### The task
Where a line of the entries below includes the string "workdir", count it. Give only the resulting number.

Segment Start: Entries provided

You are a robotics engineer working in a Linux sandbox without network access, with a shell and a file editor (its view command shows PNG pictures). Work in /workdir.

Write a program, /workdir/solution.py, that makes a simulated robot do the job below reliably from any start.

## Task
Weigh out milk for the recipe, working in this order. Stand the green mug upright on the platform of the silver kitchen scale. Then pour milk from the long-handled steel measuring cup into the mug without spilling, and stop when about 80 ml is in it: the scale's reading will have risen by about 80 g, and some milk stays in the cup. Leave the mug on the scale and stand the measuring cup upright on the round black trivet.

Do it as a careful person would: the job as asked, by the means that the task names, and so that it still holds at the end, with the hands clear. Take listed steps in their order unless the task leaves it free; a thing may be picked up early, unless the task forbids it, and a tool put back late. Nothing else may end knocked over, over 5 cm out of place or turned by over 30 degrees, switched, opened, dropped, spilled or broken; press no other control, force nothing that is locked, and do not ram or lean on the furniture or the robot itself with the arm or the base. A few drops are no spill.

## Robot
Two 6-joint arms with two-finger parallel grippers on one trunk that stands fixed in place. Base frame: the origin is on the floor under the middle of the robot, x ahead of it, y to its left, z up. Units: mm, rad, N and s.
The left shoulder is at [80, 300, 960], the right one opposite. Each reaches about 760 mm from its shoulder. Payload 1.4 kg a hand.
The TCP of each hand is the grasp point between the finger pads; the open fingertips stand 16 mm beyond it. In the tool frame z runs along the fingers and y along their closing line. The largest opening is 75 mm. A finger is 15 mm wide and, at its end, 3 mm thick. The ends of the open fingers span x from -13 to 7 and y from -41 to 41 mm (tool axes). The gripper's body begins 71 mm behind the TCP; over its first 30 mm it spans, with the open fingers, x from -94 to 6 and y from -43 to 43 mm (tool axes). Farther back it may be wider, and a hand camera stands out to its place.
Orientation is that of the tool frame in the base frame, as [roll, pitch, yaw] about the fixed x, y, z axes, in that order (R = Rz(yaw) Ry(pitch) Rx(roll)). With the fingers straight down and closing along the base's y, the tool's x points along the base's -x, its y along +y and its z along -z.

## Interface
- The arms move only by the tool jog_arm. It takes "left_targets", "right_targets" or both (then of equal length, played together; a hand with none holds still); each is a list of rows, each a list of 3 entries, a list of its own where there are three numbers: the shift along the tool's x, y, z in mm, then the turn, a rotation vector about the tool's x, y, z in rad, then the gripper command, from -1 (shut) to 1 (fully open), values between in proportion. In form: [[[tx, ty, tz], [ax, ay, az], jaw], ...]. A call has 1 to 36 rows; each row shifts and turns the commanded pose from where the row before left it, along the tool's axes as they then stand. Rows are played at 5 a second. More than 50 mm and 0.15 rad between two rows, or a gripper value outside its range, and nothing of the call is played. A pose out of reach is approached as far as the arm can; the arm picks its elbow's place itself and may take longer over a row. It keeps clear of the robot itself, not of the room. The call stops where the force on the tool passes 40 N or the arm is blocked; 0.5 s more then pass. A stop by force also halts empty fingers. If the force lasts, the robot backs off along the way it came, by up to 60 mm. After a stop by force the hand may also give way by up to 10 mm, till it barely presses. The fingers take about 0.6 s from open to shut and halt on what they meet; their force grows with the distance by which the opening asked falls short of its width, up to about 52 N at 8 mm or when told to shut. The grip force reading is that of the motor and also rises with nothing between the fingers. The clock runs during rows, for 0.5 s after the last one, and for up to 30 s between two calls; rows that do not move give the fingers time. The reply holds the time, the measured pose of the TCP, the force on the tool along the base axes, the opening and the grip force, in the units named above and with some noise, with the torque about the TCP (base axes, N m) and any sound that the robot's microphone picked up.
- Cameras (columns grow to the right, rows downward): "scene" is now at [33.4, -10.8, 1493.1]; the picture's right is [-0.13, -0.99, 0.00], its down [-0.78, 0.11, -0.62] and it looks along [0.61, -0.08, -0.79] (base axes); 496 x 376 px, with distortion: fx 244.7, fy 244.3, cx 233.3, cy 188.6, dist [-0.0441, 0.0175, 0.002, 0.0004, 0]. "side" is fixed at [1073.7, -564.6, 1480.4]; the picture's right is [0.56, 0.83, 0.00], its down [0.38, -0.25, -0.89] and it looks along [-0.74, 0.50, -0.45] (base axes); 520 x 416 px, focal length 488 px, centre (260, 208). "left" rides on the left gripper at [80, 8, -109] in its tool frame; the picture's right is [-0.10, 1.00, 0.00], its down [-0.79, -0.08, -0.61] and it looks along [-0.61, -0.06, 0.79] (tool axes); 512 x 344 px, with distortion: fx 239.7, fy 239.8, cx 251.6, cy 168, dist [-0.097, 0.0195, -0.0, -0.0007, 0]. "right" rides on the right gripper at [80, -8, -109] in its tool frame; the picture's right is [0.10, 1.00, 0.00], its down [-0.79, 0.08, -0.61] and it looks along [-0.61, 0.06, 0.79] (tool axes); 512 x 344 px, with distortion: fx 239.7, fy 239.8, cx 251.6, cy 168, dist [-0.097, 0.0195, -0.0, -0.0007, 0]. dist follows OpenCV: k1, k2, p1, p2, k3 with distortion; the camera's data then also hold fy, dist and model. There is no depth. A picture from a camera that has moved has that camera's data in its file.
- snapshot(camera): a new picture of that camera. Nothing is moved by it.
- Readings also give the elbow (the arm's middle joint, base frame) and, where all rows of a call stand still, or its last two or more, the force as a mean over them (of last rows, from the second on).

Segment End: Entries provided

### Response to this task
2